Keeping Your Family Healthy While Staying Inside
We have all been inside way more than usual. And while seeing our kids more is in many ways a blessing, we have to admit—staying cooped up has had its challenges. While Nurture Life’s focus may be on meal delivery, we also know food isn’t the only thing we need to stay happy and healthy during this time. Below, you’ll find some of the strategies that Nurture Life parents are using to keep our families well while stuck inside. From exercises for kids to stimulating educational resources, our list gives a nod to a bit of everything your family needs to stay healthy indoors.
Keeping Our Bodies Healthy and Strong
It’s hard to stay active and maintain your family’s nutritional standards when you have limited opportunities for outside exercise or grocery store runs. But with some creative thinking and a few compromises, it is possible.
Get Moving Through Family Exercise
There are lots of fun ways to exercise at home. Choose one that your kids enjoy and give it an official spot on your new daily schedule.
Join an Exercise Livestream.
To encourage social distancing, tons of fitness centers are offering free livestreams (or free pre-recorded videos) that focus on at-home exercises with minimal equipment. Some offer exercises for kids specifically, while some require more supervision and/or creative adaptation:
- YMCA 360 – free on-demand exercise videos, including youth classes
- Cosmic Kids Yoga – free videos combining nursery rhymes, cartoons and yoga
- Disney Family – kid-friendly exercise videos inspired by Mulan, Moana, The Incredibles and more
- Orangetheory – new workout videos uploaded daily
Host a Family Olympics.
Indoor or backyard family tournaments can add some friendly competition to your exercise for kids at home:
- Arthur from PBS Kids suggests entertaining activities for younger kids, including indoor balloon volleyball and one-footed balancing.
- Older kids may enjoy more difficult but still kid-friendly bodyweight exercises, which offer plenty of opportunity for competition. Try “first to 100 sit-ups” or “longest superman pose.” (Capes optional.)
Film a Family TV Show.
Use a phone to film your own version of your kids’ favorite active TV shows. Host a family dance-off a la Dancing with the Stars or create an American Ninja Warrior-style indoor obstacle course for kids.
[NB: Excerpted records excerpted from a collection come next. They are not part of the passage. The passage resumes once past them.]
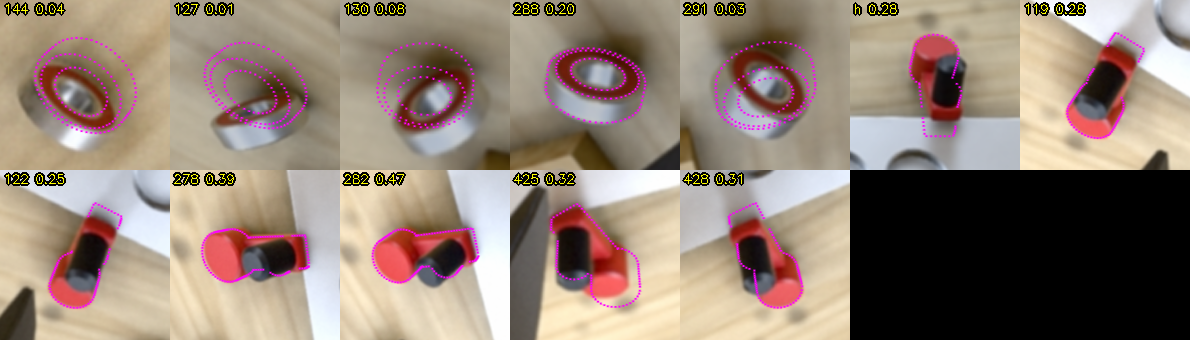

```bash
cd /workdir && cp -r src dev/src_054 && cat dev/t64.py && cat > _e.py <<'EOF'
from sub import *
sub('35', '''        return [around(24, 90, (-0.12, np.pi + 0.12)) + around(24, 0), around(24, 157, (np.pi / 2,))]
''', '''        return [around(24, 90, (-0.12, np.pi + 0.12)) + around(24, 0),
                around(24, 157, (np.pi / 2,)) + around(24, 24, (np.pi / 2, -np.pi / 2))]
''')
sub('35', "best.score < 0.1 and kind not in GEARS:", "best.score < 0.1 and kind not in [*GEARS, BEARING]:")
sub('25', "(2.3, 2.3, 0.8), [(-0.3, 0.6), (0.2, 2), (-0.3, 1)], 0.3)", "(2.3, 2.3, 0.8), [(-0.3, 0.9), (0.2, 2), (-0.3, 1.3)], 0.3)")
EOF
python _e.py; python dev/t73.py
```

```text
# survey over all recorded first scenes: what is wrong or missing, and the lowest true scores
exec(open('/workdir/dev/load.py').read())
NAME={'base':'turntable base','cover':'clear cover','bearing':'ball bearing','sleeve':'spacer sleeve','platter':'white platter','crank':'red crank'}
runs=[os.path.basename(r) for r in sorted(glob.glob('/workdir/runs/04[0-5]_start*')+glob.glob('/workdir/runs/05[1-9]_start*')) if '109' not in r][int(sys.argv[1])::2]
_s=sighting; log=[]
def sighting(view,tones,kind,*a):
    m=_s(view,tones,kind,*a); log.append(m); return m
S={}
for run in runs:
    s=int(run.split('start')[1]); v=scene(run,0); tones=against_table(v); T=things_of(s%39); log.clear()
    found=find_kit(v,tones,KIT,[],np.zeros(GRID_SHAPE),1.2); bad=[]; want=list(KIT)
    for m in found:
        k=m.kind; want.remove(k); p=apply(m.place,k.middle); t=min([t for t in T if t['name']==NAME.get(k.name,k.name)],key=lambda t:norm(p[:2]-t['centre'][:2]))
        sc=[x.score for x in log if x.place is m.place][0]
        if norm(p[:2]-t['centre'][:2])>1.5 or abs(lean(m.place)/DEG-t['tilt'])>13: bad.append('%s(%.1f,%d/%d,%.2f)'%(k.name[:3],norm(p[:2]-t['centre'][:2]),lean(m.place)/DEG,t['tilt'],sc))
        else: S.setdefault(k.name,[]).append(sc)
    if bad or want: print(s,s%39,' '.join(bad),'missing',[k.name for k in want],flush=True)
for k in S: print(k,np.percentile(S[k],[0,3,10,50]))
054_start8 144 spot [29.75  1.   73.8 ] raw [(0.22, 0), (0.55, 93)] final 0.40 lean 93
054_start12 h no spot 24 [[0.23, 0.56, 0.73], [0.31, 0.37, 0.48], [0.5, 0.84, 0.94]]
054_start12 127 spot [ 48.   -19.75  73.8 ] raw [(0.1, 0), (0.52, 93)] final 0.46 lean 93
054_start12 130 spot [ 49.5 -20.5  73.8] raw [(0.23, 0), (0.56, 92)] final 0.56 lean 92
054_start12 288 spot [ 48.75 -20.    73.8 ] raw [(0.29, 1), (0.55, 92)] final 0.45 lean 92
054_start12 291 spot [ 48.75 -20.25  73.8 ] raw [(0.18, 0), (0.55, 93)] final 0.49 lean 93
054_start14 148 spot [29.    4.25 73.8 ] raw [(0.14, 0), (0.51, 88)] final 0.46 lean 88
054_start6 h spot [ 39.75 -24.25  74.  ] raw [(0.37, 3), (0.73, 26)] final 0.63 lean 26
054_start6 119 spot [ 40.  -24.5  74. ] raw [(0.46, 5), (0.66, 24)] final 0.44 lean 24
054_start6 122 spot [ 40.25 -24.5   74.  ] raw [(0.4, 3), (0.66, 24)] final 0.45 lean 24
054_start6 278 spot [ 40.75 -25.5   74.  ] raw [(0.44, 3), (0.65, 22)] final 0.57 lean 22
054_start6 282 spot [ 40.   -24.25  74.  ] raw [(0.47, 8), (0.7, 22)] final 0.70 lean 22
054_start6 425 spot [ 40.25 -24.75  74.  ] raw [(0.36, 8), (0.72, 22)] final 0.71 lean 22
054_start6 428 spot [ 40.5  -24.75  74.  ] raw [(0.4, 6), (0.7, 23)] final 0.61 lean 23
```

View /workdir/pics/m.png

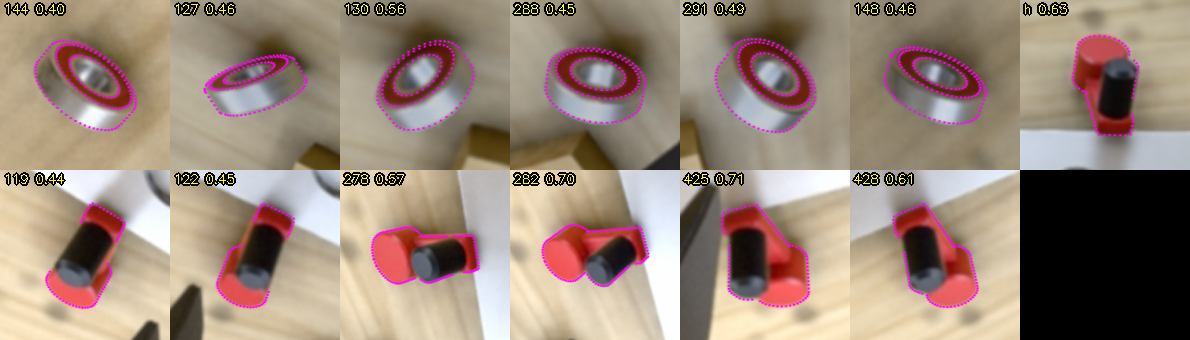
You can film a new episode every week until lockdown ends, creating unique family memories that aren’t centered around the stress and anxiety of coronavirus.
Head Outdoors.
If you have a yard or access to a permitted area while social distancing, take advantage of the sunshine and fresh air to bring some calm to your lives. Take a relaxing walk or go high-intensity with a backyard fitness circuit course that’s easily adapted to kids of all ages.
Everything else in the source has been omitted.